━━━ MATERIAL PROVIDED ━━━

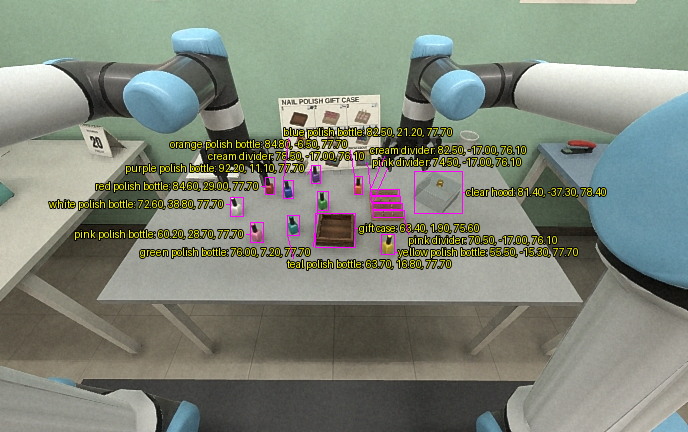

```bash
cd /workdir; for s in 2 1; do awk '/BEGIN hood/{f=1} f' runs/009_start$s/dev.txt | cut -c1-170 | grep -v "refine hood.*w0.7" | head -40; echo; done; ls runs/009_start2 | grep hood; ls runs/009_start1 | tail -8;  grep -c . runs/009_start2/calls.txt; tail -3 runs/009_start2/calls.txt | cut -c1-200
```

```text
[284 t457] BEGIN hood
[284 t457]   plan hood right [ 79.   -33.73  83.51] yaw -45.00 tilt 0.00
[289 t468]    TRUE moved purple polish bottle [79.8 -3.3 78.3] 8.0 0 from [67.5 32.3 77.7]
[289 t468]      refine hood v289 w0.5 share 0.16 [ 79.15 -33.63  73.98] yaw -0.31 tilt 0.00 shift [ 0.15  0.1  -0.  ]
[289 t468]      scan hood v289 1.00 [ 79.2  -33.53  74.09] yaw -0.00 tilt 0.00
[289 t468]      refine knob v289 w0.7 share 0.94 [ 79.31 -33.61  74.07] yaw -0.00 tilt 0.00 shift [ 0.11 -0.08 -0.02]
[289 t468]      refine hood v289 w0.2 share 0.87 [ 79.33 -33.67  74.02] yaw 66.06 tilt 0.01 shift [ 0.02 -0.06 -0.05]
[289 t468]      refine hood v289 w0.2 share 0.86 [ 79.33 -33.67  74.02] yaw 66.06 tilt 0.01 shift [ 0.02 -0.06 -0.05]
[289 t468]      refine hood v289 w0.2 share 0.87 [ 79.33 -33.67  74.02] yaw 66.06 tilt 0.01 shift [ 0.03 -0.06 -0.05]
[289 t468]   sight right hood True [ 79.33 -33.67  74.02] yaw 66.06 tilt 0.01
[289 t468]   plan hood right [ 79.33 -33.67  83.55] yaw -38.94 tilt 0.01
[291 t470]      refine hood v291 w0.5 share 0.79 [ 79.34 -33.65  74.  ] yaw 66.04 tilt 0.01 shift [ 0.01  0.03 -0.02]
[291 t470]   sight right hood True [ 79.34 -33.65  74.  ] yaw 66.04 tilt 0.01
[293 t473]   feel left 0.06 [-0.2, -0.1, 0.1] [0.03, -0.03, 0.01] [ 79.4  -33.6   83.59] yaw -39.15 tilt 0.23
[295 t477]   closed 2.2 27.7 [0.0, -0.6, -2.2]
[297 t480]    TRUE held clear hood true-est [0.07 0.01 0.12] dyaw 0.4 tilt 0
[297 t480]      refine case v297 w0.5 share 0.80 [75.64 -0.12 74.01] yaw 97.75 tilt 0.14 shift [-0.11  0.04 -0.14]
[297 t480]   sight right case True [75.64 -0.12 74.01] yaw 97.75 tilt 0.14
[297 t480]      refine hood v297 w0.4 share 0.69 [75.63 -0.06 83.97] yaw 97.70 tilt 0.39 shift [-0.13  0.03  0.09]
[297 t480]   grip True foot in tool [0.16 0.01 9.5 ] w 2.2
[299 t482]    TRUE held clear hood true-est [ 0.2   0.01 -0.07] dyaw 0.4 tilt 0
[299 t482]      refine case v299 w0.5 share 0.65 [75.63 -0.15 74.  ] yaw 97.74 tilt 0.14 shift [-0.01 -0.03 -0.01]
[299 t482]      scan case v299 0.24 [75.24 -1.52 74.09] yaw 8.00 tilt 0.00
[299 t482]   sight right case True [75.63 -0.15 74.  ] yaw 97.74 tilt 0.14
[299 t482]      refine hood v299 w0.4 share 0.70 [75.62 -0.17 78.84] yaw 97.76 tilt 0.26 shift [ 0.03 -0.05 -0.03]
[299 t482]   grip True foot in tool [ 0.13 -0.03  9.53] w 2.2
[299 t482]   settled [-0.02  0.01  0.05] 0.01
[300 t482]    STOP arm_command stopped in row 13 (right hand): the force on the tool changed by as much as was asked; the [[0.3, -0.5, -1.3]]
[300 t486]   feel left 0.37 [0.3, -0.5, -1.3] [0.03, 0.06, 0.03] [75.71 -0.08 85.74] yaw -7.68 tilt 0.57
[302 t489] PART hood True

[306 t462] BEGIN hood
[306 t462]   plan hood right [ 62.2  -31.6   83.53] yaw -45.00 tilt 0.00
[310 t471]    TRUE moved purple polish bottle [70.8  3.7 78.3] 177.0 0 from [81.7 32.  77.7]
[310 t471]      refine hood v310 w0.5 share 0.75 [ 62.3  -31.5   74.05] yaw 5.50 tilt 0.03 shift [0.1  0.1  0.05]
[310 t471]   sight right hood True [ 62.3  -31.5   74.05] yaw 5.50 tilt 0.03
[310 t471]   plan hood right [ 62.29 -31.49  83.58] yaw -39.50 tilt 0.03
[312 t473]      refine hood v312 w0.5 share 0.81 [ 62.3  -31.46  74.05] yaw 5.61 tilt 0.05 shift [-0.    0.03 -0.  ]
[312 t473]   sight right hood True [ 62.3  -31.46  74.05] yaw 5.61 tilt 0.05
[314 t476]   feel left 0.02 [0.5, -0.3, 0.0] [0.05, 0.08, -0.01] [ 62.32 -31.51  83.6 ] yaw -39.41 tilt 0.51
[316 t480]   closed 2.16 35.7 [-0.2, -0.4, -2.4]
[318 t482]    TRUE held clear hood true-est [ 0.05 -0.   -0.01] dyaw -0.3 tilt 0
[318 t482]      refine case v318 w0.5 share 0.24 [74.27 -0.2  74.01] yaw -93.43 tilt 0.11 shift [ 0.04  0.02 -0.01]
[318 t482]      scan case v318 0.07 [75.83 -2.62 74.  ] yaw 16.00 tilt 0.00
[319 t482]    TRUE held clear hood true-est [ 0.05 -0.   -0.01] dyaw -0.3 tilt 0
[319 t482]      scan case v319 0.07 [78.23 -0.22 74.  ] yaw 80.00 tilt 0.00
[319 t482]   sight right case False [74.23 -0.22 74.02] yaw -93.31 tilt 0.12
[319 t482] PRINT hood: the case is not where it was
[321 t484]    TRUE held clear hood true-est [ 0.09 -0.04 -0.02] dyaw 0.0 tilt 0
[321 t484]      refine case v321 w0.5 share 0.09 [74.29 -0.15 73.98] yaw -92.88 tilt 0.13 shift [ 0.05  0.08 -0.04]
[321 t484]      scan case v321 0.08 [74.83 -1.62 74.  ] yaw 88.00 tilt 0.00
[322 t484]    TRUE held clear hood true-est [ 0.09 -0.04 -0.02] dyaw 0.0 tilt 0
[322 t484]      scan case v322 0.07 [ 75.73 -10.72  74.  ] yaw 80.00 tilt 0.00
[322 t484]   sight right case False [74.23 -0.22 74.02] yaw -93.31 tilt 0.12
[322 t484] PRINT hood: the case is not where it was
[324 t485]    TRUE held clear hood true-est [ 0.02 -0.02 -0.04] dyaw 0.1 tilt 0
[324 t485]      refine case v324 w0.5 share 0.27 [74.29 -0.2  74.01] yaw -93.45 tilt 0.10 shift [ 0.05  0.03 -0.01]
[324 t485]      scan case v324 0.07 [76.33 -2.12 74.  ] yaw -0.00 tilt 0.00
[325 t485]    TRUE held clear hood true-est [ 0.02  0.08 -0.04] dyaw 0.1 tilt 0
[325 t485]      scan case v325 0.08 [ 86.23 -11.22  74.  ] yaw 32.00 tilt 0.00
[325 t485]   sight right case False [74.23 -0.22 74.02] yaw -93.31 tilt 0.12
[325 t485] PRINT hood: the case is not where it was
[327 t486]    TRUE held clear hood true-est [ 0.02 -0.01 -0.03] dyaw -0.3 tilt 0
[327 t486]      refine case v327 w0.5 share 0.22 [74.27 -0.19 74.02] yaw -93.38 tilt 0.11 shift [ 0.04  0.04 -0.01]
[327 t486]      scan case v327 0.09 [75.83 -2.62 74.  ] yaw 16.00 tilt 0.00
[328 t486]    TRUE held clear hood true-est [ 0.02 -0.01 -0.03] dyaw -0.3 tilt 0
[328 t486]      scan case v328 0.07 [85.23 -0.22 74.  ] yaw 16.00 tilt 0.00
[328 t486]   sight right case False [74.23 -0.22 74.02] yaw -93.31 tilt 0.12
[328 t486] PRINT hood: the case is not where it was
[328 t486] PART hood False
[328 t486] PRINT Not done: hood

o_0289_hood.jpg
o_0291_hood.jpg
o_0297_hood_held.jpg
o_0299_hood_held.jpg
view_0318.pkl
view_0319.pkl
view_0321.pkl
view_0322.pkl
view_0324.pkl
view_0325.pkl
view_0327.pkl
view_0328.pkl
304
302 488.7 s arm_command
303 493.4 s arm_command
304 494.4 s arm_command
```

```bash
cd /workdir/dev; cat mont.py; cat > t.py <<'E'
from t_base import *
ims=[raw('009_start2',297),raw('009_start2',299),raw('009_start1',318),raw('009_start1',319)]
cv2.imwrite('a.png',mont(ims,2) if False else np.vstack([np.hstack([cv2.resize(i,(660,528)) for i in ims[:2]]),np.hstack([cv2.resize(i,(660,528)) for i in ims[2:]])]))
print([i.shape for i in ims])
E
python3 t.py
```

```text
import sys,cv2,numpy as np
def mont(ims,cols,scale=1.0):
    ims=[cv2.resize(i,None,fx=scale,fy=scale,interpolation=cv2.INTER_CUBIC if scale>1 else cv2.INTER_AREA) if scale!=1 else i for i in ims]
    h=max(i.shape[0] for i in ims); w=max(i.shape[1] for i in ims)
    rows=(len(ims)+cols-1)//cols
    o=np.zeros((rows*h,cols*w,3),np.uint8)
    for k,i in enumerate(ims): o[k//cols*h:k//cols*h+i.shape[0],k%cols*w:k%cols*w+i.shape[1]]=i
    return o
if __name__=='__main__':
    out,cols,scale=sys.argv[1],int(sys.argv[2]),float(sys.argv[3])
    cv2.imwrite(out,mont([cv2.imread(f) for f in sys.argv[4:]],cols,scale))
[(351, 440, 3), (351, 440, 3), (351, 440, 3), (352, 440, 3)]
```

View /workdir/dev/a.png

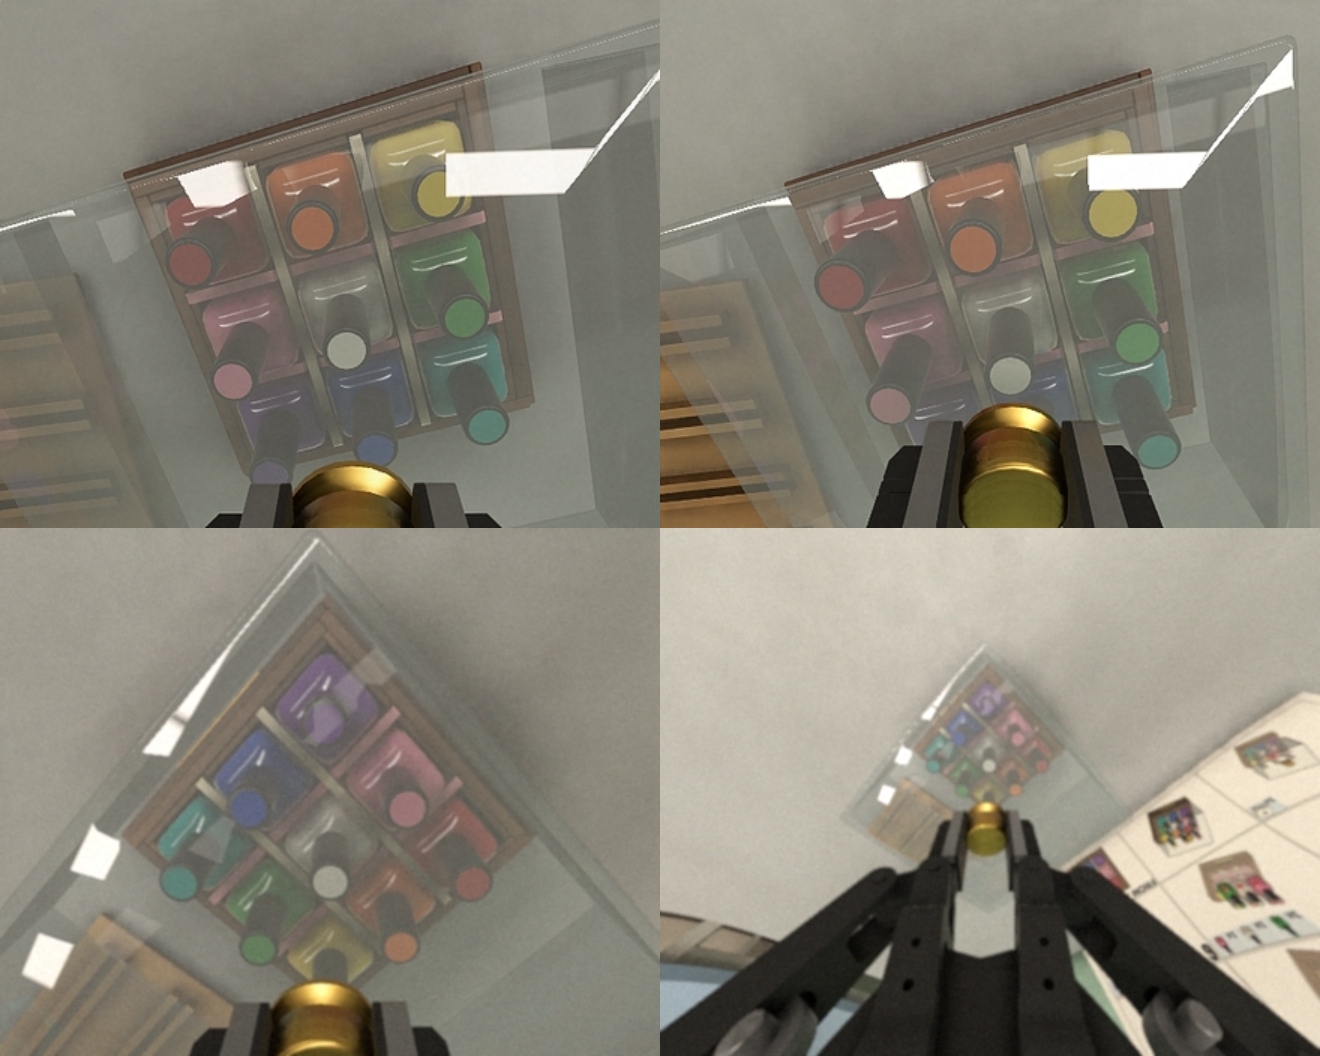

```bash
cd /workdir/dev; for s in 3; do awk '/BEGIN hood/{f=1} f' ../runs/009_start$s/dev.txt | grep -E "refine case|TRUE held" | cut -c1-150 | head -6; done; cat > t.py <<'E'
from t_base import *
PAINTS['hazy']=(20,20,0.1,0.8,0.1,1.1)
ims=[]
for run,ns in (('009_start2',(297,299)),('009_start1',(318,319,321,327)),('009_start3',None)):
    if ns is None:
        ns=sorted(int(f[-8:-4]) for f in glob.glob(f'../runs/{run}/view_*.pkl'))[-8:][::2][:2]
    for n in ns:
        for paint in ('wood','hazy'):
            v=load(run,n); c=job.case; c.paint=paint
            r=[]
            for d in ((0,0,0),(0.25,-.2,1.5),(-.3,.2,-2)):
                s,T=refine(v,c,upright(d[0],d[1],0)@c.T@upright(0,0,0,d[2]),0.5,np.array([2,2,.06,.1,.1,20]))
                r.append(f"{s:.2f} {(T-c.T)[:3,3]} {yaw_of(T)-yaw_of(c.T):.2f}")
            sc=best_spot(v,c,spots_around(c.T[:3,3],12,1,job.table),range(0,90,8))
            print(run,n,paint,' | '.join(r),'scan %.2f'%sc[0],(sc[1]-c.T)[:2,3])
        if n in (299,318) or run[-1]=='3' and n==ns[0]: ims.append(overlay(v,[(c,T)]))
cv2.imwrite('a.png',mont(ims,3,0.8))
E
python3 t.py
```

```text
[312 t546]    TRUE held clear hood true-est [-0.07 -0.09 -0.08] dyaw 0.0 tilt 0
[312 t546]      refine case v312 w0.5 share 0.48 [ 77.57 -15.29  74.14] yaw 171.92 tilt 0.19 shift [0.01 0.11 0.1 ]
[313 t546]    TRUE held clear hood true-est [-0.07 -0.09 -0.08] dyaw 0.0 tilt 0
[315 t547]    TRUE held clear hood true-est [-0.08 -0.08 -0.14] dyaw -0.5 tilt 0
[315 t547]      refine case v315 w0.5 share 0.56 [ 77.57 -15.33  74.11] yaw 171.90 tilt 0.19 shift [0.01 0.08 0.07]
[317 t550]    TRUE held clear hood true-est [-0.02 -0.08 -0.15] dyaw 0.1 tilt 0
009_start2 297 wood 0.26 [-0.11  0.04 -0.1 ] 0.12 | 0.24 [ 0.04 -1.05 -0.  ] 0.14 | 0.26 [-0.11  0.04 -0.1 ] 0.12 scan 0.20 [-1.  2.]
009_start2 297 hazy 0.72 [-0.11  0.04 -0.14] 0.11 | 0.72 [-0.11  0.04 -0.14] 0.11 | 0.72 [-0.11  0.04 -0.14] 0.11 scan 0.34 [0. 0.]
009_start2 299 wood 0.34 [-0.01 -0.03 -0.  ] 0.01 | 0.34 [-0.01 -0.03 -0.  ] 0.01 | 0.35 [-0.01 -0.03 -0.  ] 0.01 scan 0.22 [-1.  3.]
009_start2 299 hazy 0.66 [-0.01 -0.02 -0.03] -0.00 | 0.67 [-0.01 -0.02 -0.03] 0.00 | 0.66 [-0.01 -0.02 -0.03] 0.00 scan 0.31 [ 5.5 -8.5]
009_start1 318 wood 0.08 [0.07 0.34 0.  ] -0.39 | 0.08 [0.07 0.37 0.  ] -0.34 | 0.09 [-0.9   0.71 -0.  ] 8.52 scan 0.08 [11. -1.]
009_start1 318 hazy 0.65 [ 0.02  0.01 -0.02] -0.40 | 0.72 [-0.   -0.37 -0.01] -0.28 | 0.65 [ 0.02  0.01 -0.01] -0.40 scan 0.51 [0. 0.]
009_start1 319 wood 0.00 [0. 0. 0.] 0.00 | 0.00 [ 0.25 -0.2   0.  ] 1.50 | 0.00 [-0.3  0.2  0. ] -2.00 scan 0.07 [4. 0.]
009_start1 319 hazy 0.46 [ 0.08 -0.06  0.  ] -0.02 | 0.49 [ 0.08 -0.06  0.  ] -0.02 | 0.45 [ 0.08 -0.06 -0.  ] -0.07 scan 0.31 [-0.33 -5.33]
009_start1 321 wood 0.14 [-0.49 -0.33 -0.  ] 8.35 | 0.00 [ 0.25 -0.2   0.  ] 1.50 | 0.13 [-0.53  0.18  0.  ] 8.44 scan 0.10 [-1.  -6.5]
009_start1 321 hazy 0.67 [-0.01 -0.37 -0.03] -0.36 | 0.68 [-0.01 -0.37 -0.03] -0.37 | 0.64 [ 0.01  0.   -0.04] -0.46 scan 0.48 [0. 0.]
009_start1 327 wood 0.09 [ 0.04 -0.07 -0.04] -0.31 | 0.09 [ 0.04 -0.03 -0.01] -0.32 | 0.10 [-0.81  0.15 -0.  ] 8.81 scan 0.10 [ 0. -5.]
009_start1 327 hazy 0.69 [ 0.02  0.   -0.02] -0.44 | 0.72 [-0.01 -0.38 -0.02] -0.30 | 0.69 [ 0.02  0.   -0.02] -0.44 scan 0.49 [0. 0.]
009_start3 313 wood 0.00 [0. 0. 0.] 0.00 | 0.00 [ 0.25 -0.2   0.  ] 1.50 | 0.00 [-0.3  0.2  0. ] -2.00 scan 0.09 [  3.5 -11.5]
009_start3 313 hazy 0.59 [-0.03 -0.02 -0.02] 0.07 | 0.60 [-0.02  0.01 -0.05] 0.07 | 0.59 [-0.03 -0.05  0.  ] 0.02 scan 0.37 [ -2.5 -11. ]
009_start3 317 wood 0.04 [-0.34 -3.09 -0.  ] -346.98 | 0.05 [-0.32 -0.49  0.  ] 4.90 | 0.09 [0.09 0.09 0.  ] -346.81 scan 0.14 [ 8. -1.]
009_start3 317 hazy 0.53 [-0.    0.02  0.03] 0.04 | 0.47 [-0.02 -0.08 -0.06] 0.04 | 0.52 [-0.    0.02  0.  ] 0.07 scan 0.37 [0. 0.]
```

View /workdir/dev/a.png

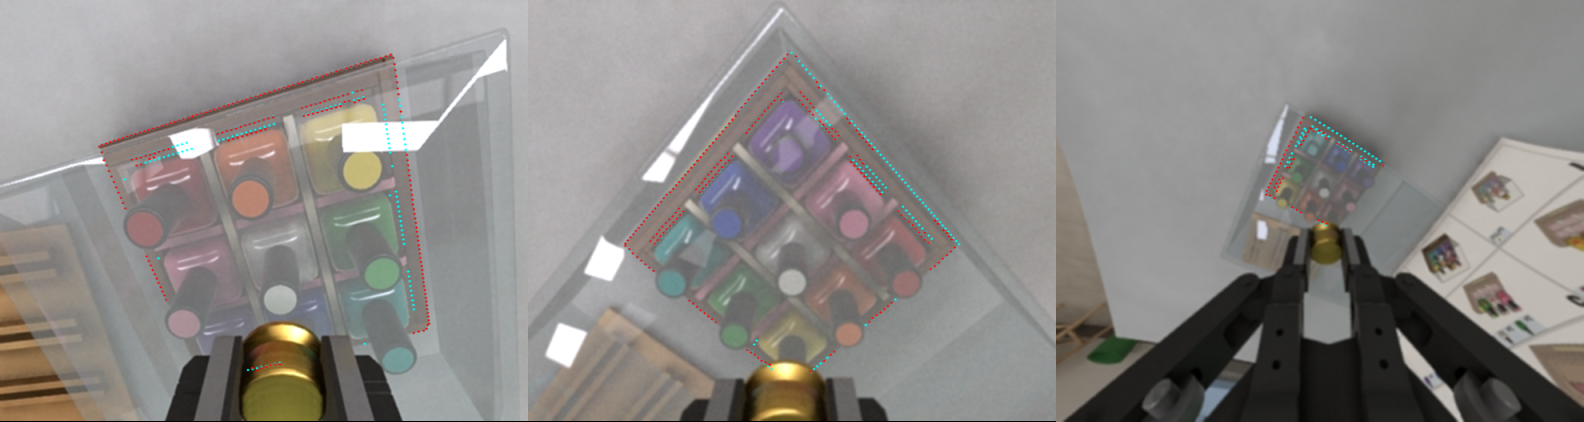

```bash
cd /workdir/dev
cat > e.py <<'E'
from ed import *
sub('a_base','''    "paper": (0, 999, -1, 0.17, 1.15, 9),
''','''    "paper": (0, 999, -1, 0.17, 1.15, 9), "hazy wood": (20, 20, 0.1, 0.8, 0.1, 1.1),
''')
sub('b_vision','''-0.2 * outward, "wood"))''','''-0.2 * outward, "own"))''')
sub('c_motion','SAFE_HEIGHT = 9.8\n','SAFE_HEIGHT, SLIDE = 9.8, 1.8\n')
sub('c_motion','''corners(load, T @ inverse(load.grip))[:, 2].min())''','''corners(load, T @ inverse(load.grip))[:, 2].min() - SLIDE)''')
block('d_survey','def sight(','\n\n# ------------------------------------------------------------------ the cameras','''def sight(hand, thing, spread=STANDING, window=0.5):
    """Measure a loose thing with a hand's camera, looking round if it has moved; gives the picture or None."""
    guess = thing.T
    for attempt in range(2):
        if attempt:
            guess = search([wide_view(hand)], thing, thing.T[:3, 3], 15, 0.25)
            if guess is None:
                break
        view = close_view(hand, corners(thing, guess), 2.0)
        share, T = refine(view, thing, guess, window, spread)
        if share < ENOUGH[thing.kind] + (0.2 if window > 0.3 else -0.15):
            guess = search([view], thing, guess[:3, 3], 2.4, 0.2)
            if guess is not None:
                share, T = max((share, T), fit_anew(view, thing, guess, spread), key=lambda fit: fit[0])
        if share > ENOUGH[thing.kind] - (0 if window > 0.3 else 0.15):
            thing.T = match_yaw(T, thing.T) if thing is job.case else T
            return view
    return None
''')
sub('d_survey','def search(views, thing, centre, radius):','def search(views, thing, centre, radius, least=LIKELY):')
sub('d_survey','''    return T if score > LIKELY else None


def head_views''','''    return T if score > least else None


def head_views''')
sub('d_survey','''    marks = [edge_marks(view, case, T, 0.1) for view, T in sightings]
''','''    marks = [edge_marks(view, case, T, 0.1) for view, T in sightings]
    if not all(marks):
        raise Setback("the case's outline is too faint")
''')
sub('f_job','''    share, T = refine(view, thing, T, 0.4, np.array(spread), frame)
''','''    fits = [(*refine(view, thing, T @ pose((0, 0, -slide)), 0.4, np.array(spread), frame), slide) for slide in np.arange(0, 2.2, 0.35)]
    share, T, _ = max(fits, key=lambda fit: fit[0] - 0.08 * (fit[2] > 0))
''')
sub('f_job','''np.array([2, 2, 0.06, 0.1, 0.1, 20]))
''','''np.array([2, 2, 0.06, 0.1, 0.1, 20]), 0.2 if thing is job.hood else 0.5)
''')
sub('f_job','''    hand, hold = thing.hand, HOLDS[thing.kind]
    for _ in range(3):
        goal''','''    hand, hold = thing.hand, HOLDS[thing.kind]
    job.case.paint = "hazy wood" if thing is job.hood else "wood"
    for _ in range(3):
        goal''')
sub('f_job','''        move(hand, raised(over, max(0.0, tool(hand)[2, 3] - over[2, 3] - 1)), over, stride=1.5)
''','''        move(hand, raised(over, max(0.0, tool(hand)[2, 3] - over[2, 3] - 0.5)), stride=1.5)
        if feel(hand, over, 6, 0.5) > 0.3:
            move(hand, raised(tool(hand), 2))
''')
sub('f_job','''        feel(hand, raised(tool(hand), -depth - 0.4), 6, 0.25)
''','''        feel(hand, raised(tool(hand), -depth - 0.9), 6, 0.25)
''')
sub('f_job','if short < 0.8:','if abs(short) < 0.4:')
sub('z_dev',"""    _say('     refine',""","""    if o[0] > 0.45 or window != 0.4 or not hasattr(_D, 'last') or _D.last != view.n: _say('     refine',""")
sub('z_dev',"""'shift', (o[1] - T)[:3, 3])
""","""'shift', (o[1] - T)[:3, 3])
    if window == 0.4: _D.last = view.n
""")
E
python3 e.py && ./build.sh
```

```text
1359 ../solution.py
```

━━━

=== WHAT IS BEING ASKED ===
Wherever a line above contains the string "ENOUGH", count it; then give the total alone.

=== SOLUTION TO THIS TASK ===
2